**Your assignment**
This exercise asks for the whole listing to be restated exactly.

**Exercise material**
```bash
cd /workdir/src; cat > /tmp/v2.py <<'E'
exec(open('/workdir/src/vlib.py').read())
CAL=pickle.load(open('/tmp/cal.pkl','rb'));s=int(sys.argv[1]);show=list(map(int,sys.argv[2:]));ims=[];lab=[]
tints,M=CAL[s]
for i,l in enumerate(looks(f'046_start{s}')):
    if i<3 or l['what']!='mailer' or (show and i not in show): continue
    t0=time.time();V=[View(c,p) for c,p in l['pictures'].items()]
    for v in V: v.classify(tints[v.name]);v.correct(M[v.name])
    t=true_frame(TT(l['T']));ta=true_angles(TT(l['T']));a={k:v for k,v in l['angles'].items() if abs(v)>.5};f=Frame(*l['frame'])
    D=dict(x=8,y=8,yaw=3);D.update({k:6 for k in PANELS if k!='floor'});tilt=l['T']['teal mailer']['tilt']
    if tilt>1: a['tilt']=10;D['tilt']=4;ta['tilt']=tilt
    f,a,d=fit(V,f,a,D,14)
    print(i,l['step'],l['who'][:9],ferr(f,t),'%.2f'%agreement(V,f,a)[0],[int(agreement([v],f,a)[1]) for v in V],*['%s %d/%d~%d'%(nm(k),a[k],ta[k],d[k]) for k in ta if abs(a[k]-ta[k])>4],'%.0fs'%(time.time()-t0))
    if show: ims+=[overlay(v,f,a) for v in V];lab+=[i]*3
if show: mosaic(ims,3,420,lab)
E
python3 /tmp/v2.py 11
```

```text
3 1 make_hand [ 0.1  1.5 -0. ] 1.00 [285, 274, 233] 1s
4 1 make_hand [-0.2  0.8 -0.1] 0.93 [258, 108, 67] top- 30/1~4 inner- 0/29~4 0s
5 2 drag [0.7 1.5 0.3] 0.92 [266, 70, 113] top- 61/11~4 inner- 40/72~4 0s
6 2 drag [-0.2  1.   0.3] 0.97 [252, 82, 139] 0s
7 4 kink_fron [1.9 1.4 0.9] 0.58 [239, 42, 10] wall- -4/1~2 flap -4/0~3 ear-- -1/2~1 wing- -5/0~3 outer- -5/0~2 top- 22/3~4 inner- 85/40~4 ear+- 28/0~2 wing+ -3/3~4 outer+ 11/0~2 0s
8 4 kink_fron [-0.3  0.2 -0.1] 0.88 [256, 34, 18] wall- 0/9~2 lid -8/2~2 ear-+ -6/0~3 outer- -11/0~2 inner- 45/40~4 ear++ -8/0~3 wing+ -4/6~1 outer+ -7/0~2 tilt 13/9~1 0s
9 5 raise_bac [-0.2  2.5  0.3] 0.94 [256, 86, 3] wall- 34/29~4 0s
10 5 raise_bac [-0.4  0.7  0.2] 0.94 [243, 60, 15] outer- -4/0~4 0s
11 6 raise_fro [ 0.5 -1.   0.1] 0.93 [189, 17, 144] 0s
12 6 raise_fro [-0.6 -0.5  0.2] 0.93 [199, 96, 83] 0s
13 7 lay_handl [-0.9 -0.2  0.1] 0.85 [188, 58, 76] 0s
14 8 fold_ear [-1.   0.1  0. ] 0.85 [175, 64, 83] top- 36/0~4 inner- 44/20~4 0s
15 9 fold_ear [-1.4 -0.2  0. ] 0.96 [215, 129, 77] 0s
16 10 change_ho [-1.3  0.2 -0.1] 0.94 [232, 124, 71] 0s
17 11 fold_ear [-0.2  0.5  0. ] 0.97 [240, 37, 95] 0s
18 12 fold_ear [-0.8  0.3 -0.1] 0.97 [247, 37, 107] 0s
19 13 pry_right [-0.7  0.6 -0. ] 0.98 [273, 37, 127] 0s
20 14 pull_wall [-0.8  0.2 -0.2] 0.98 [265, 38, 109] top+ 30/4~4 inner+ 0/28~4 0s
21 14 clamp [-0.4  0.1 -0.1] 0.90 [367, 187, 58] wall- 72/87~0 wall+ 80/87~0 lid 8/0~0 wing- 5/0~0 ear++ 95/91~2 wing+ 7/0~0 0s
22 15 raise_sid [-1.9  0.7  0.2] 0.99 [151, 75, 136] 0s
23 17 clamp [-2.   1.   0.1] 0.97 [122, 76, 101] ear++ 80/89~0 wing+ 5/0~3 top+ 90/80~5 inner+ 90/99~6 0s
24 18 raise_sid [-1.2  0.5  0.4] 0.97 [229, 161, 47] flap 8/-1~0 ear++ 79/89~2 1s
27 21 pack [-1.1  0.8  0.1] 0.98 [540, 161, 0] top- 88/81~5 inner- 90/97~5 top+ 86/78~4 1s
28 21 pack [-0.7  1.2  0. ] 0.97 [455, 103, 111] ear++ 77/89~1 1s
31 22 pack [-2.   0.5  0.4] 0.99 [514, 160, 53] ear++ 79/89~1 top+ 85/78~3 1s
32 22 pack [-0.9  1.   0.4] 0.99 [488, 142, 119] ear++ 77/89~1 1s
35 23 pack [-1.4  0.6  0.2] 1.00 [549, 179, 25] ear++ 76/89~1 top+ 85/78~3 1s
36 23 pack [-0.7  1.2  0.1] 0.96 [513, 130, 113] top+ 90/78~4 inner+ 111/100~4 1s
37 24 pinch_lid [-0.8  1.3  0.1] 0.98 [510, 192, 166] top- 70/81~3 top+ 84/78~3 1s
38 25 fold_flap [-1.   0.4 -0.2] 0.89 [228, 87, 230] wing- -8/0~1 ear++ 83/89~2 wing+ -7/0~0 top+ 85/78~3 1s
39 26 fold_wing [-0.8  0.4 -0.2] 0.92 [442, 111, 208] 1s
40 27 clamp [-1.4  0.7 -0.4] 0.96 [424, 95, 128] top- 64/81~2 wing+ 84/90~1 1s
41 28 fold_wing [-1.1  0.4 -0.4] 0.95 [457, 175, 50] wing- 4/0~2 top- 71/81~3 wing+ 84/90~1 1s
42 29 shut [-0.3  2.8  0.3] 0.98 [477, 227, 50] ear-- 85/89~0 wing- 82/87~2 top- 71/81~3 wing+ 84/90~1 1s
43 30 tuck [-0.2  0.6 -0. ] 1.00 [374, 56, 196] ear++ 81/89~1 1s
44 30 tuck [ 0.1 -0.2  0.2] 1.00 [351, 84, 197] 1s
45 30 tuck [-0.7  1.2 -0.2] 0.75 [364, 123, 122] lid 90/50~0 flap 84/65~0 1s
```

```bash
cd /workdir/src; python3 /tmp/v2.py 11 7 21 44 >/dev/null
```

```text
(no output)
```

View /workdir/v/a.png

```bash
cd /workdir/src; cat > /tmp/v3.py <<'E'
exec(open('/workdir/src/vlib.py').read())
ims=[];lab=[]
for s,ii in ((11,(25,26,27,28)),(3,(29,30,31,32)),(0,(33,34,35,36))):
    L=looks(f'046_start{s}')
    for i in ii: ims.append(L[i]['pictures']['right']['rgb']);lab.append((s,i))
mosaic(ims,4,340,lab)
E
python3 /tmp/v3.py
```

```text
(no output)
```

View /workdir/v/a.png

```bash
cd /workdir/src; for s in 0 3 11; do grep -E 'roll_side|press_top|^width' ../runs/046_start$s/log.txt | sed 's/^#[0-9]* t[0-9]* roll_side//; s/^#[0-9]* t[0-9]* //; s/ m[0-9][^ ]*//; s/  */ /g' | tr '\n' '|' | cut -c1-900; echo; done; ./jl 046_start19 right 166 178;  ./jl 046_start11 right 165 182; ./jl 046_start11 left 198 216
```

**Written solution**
```bash
cd /workdir/src; cat > /tmp/v2.py <<'E'
exec(open('/workdir/src/vlib.py').read())
CAL=pickle.load(open('/tmp/cal.pkl','rb'));s=int(sys.argv[1]);show=list(map(int,sys.argv[2:]));ims=[];lab=[]
tints,M=CAL[s]
for i,l in enumerate(looks(f'046_start{s}')):
    if i<3 or l['what']!='mailer' or (show and i not in show): continue
    t0=time.time();V=[View(c,p) for c,p in l['pictures'].items()]
    for v in V: v.classify(tints[v.name]);v.correct(M[v.name])
    t=true_frame(TT(l['T']));ta=true_angles(TT(l['T']));a={k:v for k,v in l['angles'].items() if abs(v)>.5};f=Frame(*l['frame'])
    D=dict(x=8,y=8,yaw=3);D.update({k:6 for k in PANELS if k!='floor'});tilt=l['T']['teal mailer']['tilt']
    if tilt>1: a['tilt']=10;D['tilt']=4;ta['tilt']=tilt
    f,a,d=fit(V,f,a,D,14)
    print(i,l['step'],l['who'][:9],ferr(f,t),'%.2f'%agreement(V,f,a)[0],[int(agreement([v],f,a)[1]) for v in V],*['%s %d/%d~%d'%(nm(k),a[k],ta[k],d[k]) for k in ta if abs(a[k]-ta[k])>4],'%.0fs'%(time.time()-t0))
    if show: ims+=[overlay(v,f,a) for v in V];lab+=[i]*3
if show: mosaic(ims,3,420,lab)
E
python3 /tmp/v2.py 11
```

```text
3 1 make_hand [ 0.1  1.5 -0. ] 1.00 [285, 274, 233] 1s
4 1 make_hand [-0.2  0.8 -0.1] 0.93 [258, 108, 67] top- 30/1~4 inner- 0/29~4 0s
5 2 drag [0.7 1.5 0.3] 0.92 [266, 70, 113] top- 61/11~4 inner- 40/72~4 0s
6 2 drag [-0.2  1.   0.3] 0.97 [252, 82, 139] 0s
7 4 kink_fron [1.9 1.4 0.9] 0.58 [239, 42, 10] wall- -4/1~2 flap -4/0~3 ear-- -1/2~1 wing- -5/0~3 outer- -5/0~2 top- 22/3~4 inner- 85/40~4 ear+- 28/0~2 wing+ -3/3~4 outer+ 11/0~2 0s
8 4 kink_fron [-0.3  0.2 -0.1] 0.88 [256, 34, 18] wall- 0/9~2 lid -8/2~2 ear-+ -6/0~3 outer- -11/0~2 inner- 45/40~4 ear++ -8/0~3 wing+ -4/6~1 outer+ -7/0~2 tilt 13/9~1 0s
9 5 raise_bac [-0.2  2.5  0.3] 0.94 [256, 86, 3] wall- 34/29~4 0s
10 5 raise_bac [-0.4  0.7  0.2] 0.94 [243, 60, 15] outer- -4/0~4 0s
11 6 raise_fro [ 0.5 -1.   0.1] 0.93 [189, 17, 144] 0s
12 6 raise_fro [-0.6 -0.5  0.2] 0.93 [199, 96, 83] 0s
13 7 lay_handl [-0.9 -0.2  0.1] 0.85 [188, 58, 76] 0s
14 8 fold_ear [-1.   0.1  0. ] 0.85 [175, 64, 83] top- 36/0~4 inner- 44/20~4 0s
15 9 fold_ear [-1.4 -0.2  0. ] 0.96 [215, 129, 77] 0s
16 10 change_ho [-1.3  0.2 -0.1] 0.94 [232, 124, 71] 0s
17 11 fold_ear [-0.2  0.5  0. ] 0.97 [240, 37, 95] 0s
18 12 fold_ear [-0.8  0.3 -0.1] 0.97 [247, 37, 107] 0s
19 13 pry_right [-0.7  0.6 -0. ] 0.98 [273, 37, 127] 0s
20 14 pull_wall [-0.8  0.2 -0.2] 0.98 [265, 38, 109] top+ 30/4~4 inner+ 0/28~4 0s
21 14 clamp [-0.4  0.1 -0.1] 0.90 [367, 187, 58] wall- 72/87~0 wall+ 80/87~0 lid 8/0~0 wing- 5/0~0 ear++ 95/91~2 wing+ 7/0~0 0s
22 15 raise_sid [-1.9  0.7  0.2] 0.99 [151, 75, 136] 0s
23 17 clamp [-2.   1.   0.1] 0.97 [122, 76, 101] ear++ 80/89~0 wing+ 5/0~3 top+ 90/80~5 inner+ 90/99~6 0s
24 18 raise_sid [-1.2  0.5  0.4] 0.97 [229, 161, 47] flap 8/-1~0 ear++ 79/89~2 1s
27 21 pack [-1.1  0.8  0.1] 0.98 [540, 161, 0] top- 88/81~5 inner- 90/97~5 top+ 86/78~4 1s
28 21 pack [-0.7  1.2  0. ] 0.97 [455, 103, 111] ear++ 77/89~1 1s
31 22 pack [-2.   0.5  0.4] 0.99 [514, 160, 53] ear++ 79/89~1 top+ 85/78~3 1s
32 22 pack [-0.9  1.   0.4] 0.99 [488, 142, 119] ear++ 77/89~1 1s
35 23 pack [-1.4  0.6  0.2] 1.00 [549, 179, 25] ear++ 76/89~1 top+ 85/78~3 1s
36 23 pack [-0.7  1.2  0.1] 0.96 [513, 130, 113] top+ 90/78~4 inner+ 111/100~4 1s
37 24 pinch_lid [-0.8  1.3  0.1] 0.98 [510, 192, 166] top- 70/81~3 top+ 84/78~3 1s
38 25 fold_flap [-1.   0.4 -0.2] 0.89 [228, 87, 230] wing- -8/0~1 ear++ 83/89~2 wing+ -7/0~0 top+ 85/78~3 1s
39 26 fold_wing [-0.8  0.4 -0.2] 0.92 [442, 111, 208] 1s
40 27 clamp [-1.4  0.7 -0.4] 0.96 [424, 95, 128] top- 64/81~2 wing+ 84/90~1 1s
41 28 fold_wing [-1.1  0.4 -0.4] 0.95 [457, 175, 50] wing- 4/0~2 top- 71/81~3 wing+ 84/90~1 1s
42 29 shut [-0.3  2.8  0.3] 0.98 [477, 227, 50] ear-- 85/89~0 wing- 82/87~2 top- 71/81~3 wing+ 84/90~1 1s
43 30 tuck [-0.2  0.6 -0. ] 1.00 [374, 56, 196] ear++ 81/89~1 1s
44 30 tuck [ 0.1 -0.2  0.2] 1.00 [351, 84, 197] 1s
45 30 tuck [-0.7  1.2 -0.2] 0.75 [364, 123, 122] lid 90/50~0 flap 84/65~0 1s
```

```bash
cd /workdir/src; python3 /tmp/v2.py 11 7 21 44 >/dev/null
```

```text
(no output)
```

View /workdir/v/a.png

```bash
cd /workdir/src; cat > /tmp/v3.py <<'E'
exec(open('/workdir/src/vlib.py').read())
ims=[];lab=[]
for s,ii in ((11,(25,26,27,28)),(3,(29,30,31,32)),(0,(33,34,35,36))):
    L=looks(f'046_start{s}')
    for i in ii: ims.append(L[i]['pictures']['right']['rgb']);lab.append((s,i))
mosaic(ims,4,340,lab)
E
python3 /tmp/v3.py
```

```text
(no output)
```

View /workdir/v/a.png

```bash
cd /workdir/src; for s in 0 3 11; do grep -E 'roll_side|press_top|^width' ../runs/046_start$s/log.txt | sed 's/^#[0-9]* t[0-9]* roll_side//; s/^#[0-9]* t[0-9]* //; s/ m[0-9][^ ]*//; s/  */ /g' | tr '\n' '|' | cut -c1-900; echo; done; ./jl 046_start19 right 166 178;  ./jl 046_start11 right 165 182; ./jl 046_start11 left 198 216
```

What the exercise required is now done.